System Identification with Partial Observability: Understand and survey how non-asymptotic results are obtained when the learner is not given direct state access.
- It may also be of interest to explore connections to L1- and Nuclear norm regularization (and even implicit regularization)
- Suggested reading: System Identification: Theory for the User, Revisiting Ho–Kalman-Based System Identification: Robustness and Finite-Sample Analysis, Finite Sample Analysis of Stochastic System Identification, Rate-Optimal Non-Asymptotics for the Quadratic Prediction Error Method
Imitation Learning: Roughly speaking imitation learning synthesizes understanding of supervised learning and the mitigation of a special form of distribution shift. Understand and survey this field.
- It might be a good place to start to understand the relation of this field to the material in the course.
- Suggested reading: Toward the Fundamental Limits of Imitation Learning, TaSIL: Taylor Series Imitation Learning, Is Behavior Cloning All You Need? Understanding Horizon in Imitation Learning
Self-Supervised Learning: In a nutshell, next-token prediction, used in pre-training large language models, is structurally not much different from the autoregressions we have analyzed in this course.
- Survey and understand the available theoretical progress in this space.
- It may be helpful focus on understanding how things change once we leave square loss behind and use the logarithmic loss function.

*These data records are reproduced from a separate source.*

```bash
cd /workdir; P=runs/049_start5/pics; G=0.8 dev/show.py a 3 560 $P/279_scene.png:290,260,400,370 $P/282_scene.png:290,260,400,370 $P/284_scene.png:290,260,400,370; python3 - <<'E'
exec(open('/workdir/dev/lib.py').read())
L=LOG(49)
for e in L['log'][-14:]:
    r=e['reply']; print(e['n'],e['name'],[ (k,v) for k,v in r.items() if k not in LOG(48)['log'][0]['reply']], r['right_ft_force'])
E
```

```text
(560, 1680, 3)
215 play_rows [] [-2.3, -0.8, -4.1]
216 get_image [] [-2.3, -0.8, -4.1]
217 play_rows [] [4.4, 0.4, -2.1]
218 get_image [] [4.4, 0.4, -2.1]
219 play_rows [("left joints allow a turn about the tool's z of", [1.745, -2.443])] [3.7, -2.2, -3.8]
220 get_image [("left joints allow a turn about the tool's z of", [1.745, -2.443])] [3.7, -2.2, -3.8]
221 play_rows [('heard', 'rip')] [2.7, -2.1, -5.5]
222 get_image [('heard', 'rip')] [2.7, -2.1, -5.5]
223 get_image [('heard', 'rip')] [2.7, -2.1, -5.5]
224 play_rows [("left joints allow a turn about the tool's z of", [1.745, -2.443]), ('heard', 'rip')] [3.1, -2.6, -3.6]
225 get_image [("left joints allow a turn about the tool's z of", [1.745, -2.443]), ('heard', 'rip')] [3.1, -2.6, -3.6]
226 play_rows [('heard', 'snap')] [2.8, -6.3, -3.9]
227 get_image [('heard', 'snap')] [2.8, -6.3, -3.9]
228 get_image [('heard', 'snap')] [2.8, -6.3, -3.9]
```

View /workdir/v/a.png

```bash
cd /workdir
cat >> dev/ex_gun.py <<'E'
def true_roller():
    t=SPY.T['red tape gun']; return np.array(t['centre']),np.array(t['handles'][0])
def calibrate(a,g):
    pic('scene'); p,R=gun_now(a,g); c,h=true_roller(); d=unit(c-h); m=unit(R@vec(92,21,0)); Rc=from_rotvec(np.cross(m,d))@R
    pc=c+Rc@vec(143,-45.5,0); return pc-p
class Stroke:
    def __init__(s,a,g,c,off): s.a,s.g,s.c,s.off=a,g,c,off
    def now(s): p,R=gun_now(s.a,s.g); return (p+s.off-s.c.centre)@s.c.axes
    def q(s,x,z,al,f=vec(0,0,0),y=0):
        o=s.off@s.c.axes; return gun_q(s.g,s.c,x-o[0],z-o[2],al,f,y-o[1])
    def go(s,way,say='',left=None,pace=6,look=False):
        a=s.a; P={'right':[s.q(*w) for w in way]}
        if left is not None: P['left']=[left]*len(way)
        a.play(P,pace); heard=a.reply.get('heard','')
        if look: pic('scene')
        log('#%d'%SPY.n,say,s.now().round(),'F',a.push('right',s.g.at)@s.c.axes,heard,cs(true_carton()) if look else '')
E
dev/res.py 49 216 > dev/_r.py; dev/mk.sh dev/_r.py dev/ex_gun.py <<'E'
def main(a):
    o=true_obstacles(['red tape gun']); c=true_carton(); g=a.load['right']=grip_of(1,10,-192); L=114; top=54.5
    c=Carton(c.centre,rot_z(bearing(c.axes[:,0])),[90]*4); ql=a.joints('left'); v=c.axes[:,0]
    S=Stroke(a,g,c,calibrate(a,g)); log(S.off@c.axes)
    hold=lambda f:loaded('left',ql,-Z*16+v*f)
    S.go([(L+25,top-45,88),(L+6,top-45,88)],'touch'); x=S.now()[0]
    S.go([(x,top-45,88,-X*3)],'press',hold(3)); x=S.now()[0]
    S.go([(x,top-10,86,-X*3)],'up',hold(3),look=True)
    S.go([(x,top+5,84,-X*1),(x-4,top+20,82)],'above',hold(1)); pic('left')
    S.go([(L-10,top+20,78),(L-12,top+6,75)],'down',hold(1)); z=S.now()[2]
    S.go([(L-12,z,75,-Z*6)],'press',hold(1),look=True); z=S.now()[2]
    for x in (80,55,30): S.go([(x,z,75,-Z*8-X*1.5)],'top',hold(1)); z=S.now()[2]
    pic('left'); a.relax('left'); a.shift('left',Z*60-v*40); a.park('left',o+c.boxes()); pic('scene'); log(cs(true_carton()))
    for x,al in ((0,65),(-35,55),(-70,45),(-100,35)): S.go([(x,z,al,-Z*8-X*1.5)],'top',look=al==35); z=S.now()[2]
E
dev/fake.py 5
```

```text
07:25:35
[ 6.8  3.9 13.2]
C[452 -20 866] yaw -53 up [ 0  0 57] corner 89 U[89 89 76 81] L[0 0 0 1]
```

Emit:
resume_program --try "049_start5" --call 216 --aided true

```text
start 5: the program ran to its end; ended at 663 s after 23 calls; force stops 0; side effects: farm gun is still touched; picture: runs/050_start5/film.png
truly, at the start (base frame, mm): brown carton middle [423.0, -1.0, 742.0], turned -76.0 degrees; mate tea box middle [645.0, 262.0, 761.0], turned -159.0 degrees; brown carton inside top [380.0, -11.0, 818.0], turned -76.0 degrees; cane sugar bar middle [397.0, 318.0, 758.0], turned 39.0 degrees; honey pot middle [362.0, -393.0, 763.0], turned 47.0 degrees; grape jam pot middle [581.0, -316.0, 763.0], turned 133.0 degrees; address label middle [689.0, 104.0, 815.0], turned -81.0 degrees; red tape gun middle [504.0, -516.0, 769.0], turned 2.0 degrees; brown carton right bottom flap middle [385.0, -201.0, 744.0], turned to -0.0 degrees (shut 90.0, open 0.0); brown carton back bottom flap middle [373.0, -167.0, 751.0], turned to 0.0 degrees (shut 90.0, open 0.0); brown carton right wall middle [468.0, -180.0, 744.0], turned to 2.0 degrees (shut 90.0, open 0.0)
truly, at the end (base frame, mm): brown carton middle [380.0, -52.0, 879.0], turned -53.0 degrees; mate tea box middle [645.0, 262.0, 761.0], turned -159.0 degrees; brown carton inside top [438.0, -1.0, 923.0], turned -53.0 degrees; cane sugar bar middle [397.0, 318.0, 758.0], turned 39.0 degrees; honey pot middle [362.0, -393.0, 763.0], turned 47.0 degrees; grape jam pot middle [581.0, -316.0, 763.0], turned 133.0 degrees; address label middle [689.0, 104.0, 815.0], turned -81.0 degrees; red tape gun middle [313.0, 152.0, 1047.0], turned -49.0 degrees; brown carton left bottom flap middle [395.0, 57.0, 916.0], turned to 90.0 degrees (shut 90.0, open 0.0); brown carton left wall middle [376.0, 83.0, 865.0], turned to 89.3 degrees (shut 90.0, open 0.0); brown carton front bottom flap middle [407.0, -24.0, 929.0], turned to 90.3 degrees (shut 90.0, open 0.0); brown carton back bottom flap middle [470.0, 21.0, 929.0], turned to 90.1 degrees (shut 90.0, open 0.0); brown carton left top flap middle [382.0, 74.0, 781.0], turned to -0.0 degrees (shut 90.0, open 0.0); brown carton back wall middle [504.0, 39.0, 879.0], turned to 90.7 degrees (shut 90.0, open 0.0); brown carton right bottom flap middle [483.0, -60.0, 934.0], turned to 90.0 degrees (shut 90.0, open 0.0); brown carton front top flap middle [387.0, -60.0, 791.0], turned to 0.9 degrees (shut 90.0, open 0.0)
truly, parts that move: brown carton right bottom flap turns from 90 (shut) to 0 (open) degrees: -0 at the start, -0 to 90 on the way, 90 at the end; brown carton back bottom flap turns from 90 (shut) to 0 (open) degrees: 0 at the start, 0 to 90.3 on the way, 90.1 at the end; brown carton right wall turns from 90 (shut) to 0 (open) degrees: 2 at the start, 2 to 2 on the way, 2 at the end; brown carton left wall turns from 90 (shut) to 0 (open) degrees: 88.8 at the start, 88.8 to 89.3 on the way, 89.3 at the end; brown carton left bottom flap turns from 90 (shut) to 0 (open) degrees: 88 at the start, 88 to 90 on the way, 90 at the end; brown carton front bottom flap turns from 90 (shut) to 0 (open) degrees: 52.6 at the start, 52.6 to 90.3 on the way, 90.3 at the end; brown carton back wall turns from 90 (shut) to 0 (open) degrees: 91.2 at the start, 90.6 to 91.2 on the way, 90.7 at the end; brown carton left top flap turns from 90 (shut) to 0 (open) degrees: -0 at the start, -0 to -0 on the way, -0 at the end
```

- Suggested reading: Mamba: Linear-Time Sequence Modeling with Selective State Spaces, From Self-Attention to Markov Models: Unveiling the Dynamics of Generative Transformers
Policy optimization methods:
- conduct a survey on results showing that direct policy optimization is effective for linear optimal control.
- Can these ideas be extended to nonlinear systems?
- Suggested Reading: Global convergence of policy gradient methods for the linear quadratic regulator, Linear Convergence of Gradient and Proximal-Gradient Methods Under the Polyak-Łojasiewicz Condition, Stabilizing Dynamical Systems via Policy Gradient Methods, Towards a Theoretical Foundation of Policy Optimization for Learning Control Policies
Information-Theoretic Analyses: While much of the standard analysis of learning algorithms proceeds via uniform convergence, a powerful alternative is the information-theoretic (~change-of-measure, ~PAC-Bayes) approach.
- Survey this approach and discuss how it can be applied to learning in control and dynamical systems.
- Suggested Reading: From ε-Entropy to KL-Entropy: Analysis of Minimum Information Complexity Density Estimation, Information-theoretic analysis of generalization capability of learning algorithms, Information Theoretic Regret Bounds for Online Nonlinear Control, Information-Theoretic Foundations for Machine Learning
Multi-Task/Representation Learning:
- Conduct a survey of existing results that highlights connections and significance to the L4DC space
- Suggested Reading: Model-Agnostic Meta-Learning for Fast Adaptation of Deep Networks, Few-Shot Learning via Learning the Representation, Provably, Guarantees for Nonlinear Representation Learning: Non-identical Covariates, Dependent Data, Fewer Samples
Control as Online Optimization:
- Survey this line of work and discuss how it relates to traditional adaptive control
- Suggested Reading: Introduction to Online Nonstochastic Control, Improper Learning for Non-Stochastic Control
The interplay between computation and information: under certain widely believed conjectures in theoretical computer science it can be shown that there are fundamental trade-offs between computational and statistical complexity in sparse estimation. In particular, the LASSO incurs additional dependence on the data’s condition number and this is believed to be unimprovable in general.
- Survey this area and discuss its significance for learning high-dimensional linear dynamical systems
- Suggested Reading: Lower Bounds on the Performance of Polynomial-time Algorithms for Sparse Linear Regression
Please do not feel restricted by the above: The theme of “learning, dynamics and control” is to be interpreted broadly and you are more than welcome to suggest other topics, including, but not limited to: diffusion models, reinforcement learning, next-token prediction, adaptive control, robot learning, and so on.